Duas das cargas desviadas dirigiam-se agora para a Turquia, segundo o ICIS. Isso permitiu que os terminais de importação naquele país e na Grécia transformassem o GNL novamente em gás “e depois enviassem-no através de gasodutos para o sudeste da Europa, a área mais afetada pelo fim dos fluxos de trânsito ucranianos”.

A Europa está cada vez mais dependente da sua capacidade de atrair GNL após a perda de gás russo através da Ucrânia, à medida que esgota o seu gás armazenado. O armazenamento de gás da UE estava 59 por cento cheio na segunda-feira, 15 por cento abaixo do mesmo período do ano passado, de acordo com o órgão industrial Gas Infrastructure Europe.
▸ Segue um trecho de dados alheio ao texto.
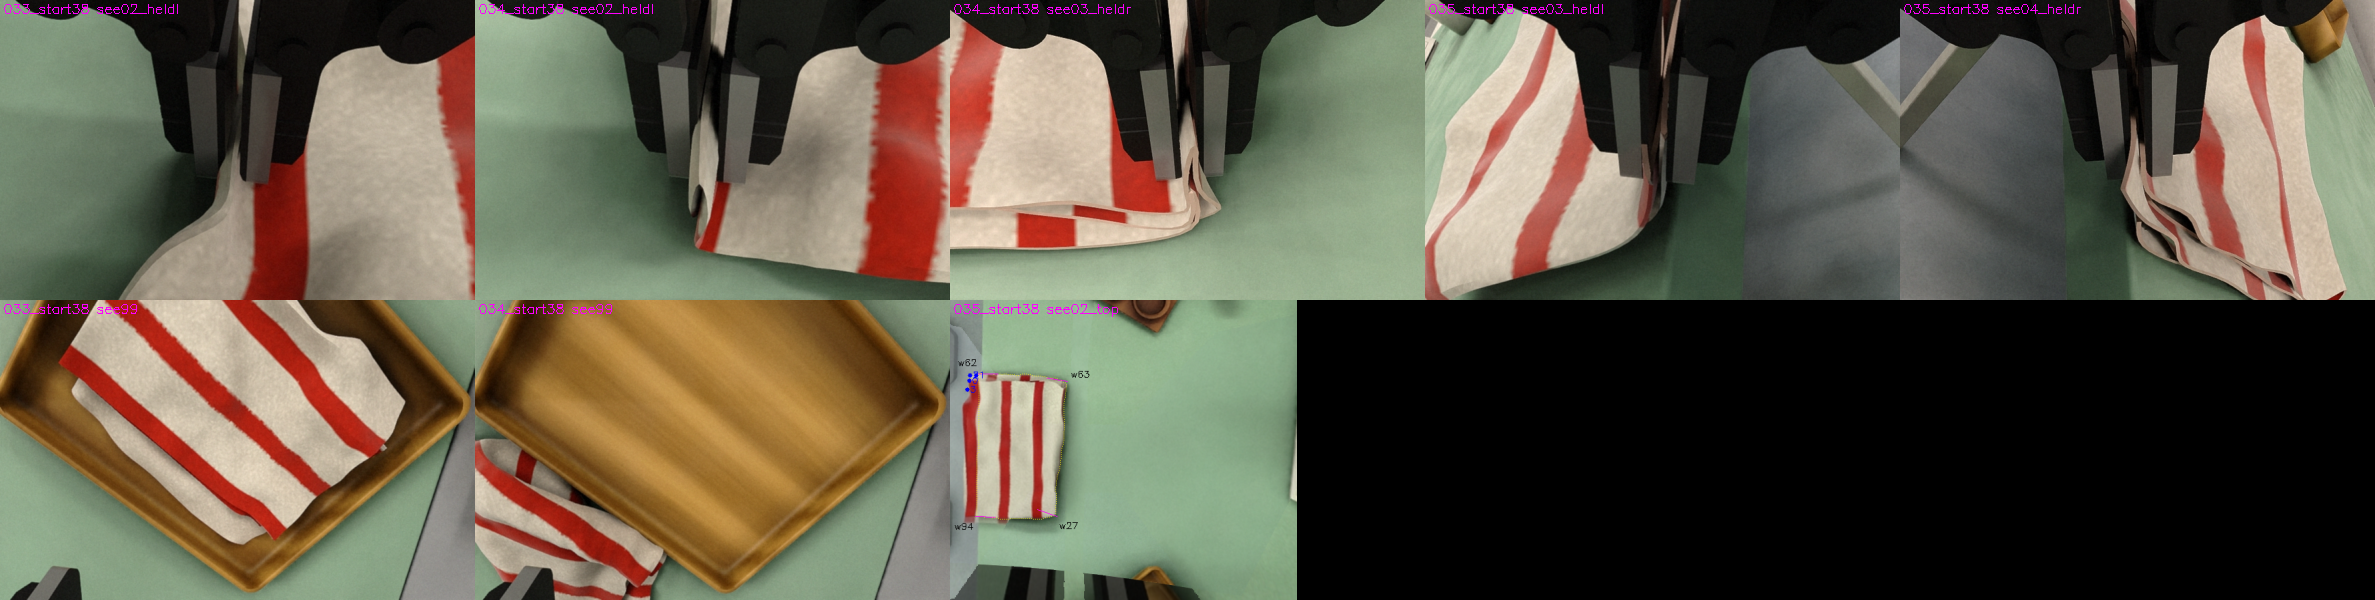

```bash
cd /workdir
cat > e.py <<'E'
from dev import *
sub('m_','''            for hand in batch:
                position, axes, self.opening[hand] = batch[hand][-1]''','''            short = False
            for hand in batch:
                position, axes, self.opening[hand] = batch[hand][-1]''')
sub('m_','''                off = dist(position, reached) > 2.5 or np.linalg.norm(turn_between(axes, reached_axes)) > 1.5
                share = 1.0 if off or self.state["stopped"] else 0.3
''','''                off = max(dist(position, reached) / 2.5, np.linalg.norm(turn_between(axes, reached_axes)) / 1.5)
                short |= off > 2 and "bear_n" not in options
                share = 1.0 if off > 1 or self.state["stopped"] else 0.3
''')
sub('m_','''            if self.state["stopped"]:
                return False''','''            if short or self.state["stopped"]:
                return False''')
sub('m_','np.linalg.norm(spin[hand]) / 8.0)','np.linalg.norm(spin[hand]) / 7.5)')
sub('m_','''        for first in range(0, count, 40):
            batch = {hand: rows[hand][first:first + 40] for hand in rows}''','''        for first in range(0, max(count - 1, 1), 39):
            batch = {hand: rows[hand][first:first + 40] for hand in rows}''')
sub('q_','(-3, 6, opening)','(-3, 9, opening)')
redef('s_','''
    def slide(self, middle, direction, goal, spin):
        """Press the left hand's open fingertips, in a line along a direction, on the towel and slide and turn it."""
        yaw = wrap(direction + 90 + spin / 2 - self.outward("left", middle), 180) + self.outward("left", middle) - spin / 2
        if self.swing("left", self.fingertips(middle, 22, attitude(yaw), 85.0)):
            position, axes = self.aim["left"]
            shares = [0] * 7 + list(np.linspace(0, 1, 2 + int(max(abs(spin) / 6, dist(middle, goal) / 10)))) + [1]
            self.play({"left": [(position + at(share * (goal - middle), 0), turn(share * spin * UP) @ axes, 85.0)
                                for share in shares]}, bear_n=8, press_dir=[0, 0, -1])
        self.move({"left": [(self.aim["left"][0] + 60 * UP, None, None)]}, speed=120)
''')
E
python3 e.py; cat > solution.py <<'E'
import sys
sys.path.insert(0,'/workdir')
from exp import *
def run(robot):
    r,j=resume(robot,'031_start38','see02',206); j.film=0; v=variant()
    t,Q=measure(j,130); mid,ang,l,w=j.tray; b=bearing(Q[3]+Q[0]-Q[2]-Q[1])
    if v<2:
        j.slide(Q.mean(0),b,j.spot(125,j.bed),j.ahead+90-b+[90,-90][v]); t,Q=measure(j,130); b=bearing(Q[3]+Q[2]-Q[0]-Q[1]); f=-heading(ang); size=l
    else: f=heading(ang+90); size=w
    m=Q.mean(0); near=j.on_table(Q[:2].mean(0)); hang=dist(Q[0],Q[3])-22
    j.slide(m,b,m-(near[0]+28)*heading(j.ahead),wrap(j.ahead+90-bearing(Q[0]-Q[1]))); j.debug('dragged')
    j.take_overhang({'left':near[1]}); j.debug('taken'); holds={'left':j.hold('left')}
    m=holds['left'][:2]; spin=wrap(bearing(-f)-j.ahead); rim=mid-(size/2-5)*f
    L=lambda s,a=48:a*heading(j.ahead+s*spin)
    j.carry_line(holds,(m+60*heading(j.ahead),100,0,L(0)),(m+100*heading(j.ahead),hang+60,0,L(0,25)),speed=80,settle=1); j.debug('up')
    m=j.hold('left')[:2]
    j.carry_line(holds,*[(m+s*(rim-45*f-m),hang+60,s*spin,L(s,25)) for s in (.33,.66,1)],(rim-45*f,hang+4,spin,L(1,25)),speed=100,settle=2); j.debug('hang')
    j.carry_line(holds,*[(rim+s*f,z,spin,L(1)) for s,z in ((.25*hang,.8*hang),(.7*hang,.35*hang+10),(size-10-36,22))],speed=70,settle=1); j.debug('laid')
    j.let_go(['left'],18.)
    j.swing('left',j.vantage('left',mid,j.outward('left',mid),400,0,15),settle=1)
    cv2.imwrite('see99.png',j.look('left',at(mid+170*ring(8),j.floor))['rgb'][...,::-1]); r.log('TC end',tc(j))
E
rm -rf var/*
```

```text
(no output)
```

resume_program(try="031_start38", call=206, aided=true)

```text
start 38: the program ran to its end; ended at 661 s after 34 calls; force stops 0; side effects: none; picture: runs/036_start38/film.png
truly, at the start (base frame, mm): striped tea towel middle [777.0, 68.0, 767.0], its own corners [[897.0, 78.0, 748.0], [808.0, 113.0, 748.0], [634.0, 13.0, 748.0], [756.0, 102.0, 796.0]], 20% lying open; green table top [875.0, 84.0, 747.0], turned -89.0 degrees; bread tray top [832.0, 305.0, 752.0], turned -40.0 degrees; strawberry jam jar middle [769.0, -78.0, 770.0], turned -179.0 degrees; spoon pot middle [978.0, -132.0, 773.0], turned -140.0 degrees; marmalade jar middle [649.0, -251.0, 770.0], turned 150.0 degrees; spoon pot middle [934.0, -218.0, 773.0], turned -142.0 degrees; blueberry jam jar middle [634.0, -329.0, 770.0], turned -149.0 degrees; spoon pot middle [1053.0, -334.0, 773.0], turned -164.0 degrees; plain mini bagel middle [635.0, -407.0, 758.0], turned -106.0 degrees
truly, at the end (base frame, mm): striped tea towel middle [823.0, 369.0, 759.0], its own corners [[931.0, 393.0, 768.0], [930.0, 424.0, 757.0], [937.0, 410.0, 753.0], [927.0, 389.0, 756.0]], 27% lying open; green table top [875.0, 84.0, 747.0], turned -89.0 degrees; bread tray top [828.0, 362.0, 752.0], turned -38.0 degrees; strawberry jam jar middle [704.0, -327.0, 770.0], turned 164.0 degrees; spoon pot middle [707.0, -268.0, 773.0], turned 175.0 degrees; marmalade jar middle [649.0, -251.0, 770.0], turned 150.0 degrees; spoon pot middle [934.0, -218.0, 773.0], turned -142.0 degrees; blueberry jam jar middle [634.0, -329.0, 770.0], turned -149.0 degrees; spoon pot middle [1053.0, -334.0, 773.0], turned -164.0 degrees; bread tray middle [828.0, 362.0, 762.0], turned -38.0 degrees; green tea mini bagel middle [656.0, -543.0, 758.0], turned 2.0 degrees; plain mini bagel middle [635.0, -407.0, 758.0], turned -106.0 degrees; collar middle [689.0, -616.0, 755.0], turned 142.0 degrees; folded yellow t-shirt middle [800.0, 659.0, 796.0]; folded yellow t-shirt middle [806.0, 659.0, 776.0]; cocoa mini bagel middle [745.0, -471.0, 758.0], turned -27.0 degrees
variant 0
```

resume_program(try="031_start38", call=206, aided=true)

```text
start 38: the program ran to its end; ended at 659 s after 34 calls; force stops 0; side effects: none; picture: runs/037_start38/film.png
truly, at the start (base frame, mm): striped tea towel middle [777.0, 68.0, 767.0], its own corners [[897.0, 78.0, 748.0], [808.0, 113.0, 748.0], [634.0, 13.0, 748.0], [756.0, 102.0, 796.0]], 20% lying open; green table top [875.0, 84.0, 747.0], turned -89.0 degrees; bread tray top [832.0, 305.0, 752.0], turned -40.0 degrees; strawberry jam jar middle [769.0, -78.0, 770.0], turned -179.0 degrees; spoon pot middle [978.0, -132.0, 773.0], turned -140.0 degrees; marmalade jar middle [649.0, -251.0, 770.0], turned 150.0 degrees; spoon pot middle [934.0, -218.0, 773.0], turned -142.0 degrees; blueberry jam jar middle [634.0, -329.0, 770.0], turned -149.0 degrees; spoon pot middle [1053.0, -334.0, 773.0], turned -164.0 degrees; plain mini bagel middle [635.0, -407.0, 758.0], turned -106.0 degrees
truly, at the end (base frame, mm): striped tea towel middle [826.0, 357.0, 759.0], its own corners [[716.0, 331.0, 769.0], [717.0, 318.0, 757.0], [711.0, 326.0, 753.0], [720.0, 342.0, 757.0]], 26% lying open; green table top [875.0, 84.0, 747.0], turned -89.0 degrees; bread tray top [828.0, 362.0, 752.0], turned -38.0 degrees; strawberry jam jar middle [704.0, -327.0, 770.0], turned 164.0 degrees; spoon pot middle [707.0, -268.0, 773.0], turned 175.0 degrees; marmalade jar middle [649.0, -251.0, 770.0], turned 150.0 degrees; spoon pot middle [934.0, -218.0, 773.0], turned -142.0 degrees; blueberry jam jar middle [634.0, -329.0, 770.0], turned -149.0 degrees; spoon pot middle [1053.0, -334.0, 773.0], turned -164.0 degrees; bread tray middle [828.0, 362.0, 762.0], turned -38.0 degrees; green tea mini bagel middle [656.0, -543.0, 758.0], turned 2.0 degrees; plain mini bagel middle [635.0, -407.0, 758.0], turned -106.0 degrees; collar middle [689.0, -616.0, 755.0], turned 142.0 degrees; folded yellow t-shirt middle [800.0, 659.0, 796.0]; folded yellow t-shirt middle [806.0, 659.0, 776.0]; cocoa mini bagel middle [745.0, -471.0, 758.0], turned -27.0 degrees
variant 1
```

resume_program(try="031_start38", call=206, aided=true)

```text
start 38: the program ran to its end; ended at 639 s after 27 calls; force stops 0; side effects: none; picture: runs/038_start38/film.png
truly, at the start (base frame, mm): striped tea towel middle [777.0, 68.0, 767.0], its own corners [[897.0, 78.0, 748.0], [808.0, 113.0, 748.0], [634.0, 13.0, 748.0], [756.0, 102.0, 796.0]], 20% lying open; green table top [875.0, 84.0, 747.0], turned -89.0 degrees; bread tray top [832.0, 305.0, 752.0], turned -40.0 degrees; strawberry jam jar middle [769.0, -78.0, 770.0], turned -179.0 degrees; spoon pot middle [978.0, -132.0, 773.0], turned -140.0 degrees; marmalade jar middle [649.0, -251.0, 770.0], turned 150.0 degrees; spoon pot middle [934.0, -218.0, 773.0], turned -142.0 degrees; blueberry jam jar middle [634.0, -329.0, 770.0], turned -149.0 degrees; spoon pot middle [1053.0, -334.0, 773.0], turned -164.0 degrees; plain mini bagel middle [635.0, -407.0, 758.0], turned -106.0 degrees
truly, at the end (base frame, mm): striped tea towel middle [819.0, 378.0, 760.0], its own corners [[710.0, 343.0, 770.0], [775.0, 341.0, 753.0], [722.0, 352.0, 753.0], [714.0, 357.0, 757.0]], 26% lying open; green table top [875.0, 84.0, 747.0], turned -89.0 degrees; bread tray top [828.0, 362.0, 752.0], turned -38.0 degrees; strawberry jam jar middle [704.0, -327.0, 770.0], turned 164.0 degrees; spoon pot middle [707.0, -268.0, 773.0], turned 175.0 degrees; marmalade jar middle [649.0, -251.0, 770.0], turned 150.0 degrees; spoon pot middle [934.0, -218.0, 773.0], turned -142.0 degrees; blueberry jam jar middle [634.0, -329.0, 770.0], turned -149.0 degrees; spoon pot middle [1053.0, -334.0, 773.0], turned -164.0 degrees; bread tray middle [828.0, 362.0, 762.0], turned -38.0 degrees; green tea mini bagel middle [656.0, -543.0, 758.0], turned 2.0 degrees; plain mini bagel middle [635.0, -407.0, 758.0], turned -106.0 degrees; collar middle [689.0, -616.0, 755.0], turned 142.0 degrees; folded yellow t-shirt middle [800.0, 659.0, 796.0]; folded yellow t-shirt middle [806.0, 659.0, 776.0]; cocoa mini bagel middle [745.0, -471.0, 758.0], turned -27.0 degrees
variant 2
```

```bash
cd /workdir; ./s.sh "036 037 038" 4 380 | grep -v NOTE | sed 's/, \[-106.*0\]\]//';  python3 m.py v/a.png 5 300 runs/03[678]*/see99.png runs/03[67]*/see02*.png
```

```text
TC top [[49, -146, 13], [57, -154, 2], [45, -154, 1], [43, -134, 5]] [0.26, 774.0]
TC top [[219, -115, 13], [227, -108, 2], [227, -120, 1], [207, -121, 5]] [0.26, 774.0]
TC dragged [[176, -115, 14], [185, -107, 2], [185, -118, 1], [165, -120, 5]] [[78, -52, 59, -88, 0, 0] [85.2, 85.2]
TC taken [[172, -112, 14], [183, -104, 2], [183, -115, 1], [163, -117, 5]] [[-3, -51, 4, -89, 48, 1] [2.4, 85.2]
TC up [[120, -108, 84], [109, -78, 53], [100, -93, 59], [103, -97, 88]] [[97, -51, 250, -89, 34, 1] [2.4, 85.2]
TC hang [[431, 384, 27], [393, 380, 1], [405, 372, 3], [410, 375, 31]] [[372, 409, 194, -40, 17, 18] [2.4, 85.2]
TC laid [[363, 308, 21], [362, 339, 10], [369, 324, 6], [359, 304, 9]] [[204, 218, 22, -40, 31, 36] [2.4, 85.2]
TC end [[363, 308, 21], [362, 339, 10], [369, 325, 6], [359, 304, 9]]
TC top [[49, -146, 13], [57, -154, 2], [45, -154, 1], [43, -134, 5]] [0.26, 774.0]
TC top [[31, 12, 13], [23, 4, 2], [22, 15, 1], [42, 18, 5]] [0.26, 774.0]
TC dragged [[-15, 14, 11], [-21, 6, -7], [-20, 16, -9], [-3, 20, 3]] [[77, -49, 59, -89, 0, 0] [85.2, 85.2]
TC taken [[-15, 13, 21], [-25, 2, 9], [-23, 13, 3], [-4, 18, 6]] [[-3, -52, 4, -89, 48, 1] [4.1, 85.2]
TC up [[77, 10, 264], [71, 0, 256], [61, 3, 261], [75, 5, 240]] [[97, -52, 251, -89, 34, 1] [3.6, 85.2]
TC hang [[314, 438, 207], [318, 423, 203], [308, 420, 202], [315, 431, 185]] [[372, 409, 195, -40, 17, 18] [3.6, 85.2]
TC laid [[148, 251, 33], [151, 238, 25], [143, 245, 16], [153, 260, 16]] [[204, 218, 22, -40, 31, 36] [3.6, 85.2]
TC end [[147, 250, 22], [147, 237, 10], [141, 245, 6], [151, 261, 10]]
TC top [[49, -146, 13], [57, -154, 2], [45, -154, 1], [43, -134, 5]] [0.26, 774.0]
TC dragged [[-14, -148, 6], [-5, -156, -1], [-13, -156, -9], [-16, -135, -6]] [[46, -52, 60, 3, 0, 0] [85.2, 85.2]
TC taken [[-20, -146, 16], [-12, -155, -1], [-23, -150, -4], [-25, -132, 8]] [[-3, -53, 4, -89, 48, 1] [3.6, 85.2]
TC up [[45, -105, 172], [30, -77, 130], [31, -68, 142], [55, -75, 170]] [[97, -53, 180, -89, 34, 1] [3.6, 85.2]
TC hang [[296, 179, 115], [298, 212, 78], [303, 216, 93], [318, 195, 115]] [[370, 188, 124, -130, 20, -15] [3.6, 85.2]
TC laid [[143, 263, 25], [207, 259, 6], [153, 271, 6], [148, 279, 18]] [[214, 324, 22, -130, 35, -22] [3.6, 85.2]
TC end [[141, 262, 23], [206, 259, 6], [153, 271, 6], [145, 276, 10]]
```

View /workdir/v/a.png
O tempo mais frio contribuiu para uma retirada mais rápida.

A Agência Internacional de Energia previu esta semana que a redução da oferta de gás gasoduto russo contribuiria para um aumento de 15 por cento nas importações de GNL da Europa.

“O equilíbrio do mercado global de gás continua frágil”, afirmou a AIE num relatório. Embora a interrupção do gás russo através da Ucrânia não representasse um risco iminente de segurança para a UE, “poderia aumentar os requisitos de importação de GNL e reforçar os fundamentos do mercado em 2025”, acrescentou.

Se os níveis de armazenamento estiverem fortemente esgotados durante o inverno, a Europa poderá enfrentar preços mais elevados do gás no verão para ajudar a pagar o reabastecimento.

A Energy Aspects, uma consultora, espera que os stocks de gás europeus caiam para 38 mil milhões de metros cúbicos até ao final de Março, cerca de 35% da capacidade total de armazenamento. Prevê também que cerca de 35 por cento dos fornecimentos para reabastecimento durante o Verão serão GNL.

“Qualquer grande interrupção no fornecimento global de GNL ou um lento aumento das novas instalações de exportação que entram em operação nos EUA ou o crescimento estrutural da procura asiática podem minar esta construção de stocks”, disse James Waddell, responsável pelo gás europeu e GNL global na Energy Aspectos.